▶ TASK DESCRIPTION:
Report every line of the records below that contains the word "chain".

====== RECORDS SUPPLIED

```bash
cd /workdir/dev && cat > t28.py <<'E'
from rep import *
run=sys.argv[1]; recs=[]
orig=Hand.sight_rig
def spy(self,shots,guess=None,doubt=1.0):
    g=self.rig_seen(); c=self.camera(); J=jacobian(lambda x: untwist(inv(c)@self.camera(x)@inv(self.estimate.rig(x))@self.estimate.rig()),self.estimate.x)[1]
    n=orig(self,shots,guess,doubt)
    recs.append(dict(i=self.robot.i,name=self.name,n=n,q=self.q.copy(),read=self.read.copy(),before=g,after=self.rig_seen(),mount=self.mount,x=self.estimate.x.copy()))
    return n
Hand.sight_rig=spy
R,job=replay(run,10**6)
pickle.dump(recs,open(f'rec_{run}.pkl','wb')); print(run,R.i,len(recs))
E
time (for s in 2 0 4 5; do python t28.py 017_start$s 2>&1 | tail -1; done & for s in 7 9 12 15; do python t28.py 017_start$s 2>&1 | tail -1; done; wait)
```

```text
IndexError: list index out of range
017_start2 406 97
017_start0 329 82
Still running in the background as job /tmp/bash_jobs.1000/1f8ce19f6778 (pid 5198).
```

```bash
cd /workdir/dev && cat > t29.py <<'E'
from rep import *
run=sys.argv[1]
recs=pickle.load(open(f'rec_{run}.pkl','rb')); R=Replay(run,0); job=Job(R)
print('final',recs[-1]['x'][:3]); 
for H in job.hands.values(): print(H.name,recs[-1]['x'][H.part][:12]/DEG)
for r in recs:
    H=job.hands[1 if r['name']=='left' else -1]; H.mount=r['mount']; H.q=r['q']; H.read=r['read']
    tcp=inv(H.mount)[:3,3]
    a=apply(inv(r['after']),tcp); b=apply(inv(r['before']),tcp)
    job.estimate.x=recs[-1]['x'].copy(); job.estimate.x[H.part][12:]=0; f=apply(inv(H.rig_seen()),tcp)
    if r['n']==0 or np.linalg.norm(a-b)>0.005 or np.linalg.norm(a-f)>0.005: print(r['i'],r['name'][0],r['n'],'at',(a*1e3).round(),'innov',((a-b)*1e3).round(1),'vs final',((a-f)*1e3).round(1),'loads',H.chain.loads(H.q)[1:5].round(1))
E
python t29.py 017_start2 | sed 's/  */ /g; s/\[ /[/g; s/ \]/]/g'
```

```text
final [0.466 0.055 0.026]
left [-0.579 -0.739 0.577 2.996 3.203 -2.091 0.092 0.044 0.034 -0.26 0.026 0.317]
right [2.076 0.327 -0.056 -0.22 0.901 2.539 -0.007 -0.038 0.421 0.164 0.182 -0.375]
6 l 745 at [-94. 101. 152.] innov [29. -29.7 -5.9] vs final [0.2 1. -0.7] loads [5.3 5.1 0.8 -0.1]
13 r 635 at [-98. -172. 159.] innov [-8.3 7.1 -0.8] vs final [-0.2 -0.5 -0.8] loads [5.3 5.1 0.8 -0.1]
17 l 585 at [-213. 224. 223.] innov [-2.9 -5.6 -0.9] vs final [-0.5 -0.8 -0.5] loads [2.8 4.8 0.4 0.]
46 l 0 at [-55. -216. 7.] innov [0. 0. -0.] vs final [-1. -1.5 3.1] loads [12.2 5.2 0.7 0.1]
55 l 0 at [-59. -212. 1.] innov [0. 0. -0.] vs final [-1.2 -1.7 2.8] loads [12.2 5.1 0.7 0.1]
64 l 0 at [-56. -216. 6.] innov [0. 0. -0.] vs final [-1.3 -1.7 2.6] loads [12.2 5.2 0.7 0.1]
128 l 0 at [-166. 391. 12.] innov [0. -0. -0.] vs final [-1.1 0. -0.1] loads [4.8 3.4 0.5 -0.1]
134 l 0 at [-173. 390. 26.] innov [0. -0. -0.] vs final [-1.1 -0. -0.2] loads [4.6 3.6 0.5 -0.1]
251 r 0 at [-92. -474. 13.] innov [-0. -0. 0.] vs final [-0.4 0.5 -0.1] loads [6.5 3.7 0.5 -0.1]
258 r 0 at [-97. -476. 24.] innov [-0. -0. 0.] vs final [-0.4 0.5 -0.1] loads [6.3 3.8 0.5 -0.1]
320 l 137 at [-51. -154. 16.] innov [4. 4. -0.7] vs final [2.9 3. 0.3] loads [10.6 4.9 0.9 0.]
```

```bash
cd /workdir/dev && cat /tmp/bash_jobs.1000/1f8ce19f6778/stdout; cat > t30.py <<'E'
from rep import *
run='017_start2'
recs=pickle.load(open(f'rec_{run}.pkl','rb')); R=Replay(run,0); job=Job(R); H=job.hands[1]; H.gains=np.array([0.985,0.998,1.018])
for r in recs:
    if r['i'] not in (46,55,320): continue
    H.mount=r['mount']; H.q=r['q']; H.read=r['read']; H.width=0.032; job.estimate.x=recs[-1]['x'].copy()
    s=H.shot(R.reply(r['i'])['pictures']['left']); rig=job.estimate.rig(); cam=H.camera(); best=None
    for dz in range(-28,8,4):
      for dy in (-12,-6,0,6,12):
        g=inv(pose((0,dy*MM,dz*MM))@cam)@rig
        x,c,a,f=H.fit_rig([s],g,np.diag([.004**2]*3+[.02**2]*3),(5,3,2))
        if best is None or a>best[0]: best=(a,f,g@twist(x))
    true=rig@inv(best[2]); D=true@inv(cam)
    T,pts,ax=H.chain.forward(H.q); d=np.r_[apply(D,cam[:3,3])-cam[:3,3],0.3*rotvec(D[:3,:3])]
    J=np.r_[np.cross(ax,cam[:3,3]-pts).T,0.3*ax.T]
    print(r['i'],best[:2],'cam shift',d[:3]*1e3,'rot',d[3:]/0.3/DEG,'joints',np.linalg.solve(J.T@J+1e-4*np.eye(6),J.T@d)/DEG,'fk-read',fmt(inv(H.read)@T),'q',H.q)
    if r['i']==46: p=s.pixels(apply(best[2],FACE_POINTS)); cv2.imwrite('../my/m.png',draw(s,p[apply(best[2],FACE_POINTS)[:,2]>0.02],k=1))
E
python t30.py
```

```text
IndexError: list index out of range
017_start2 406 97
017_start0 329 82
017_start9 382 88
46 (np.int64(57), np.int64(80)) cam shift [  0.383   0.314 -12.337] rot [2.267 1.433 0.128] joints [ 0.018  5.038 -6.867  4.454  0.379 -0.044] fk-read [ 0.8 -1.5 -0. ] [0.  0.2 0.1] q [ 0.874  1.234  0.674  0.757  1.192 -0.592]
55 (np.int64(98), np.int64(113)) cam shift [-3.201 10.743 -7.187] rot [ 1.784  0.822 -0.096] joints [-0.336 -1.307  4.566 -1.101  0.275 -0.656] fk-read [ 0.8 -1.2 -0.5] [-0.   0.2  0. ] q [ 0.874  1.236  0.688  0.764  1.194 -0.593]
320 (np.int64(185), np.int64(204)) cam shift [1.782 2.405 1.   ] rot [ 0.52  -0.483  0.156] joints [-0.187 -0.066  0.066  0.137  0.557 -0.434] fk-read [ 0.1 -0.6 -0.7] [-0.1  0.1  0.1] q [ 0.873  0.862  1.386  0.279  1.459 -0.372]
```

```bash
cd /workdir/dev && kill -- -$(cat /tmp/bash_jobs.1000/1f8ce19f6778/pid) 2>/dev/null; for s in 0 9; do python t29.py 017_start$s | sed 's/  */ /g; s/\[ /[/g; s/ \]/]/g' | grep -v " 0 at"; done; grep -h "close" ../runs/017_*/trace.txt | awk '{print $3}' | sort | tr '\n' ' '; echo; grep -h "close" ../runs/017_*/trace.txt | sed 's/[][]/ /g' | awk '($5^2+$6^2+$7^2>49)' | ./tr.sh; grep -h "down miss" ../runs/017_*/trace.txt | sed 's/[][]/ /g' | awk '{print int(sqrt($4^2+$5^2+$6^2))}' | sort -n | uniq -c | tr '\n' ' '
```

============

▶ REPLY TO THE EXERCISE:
    if r['n']==0 or np.linalg.norm(a-b)>0.005 or np.linalg.norm(a-f)>0.005: print(r['i'],r['name'][0],r['n'],'at',(a*1e3).round(),'innov',((a-b)*1e3).round(1),'vs final',((a-f)*1e3).round(1),'loads',H.chain.loads(H.q)[1:5].round(1))
    T,pts,ax=H.chain.forward(H.q); d=np.r_[apply(D,cam[:3,3])-cam[:3,3],0.3*rotvec(D[:3,:3])]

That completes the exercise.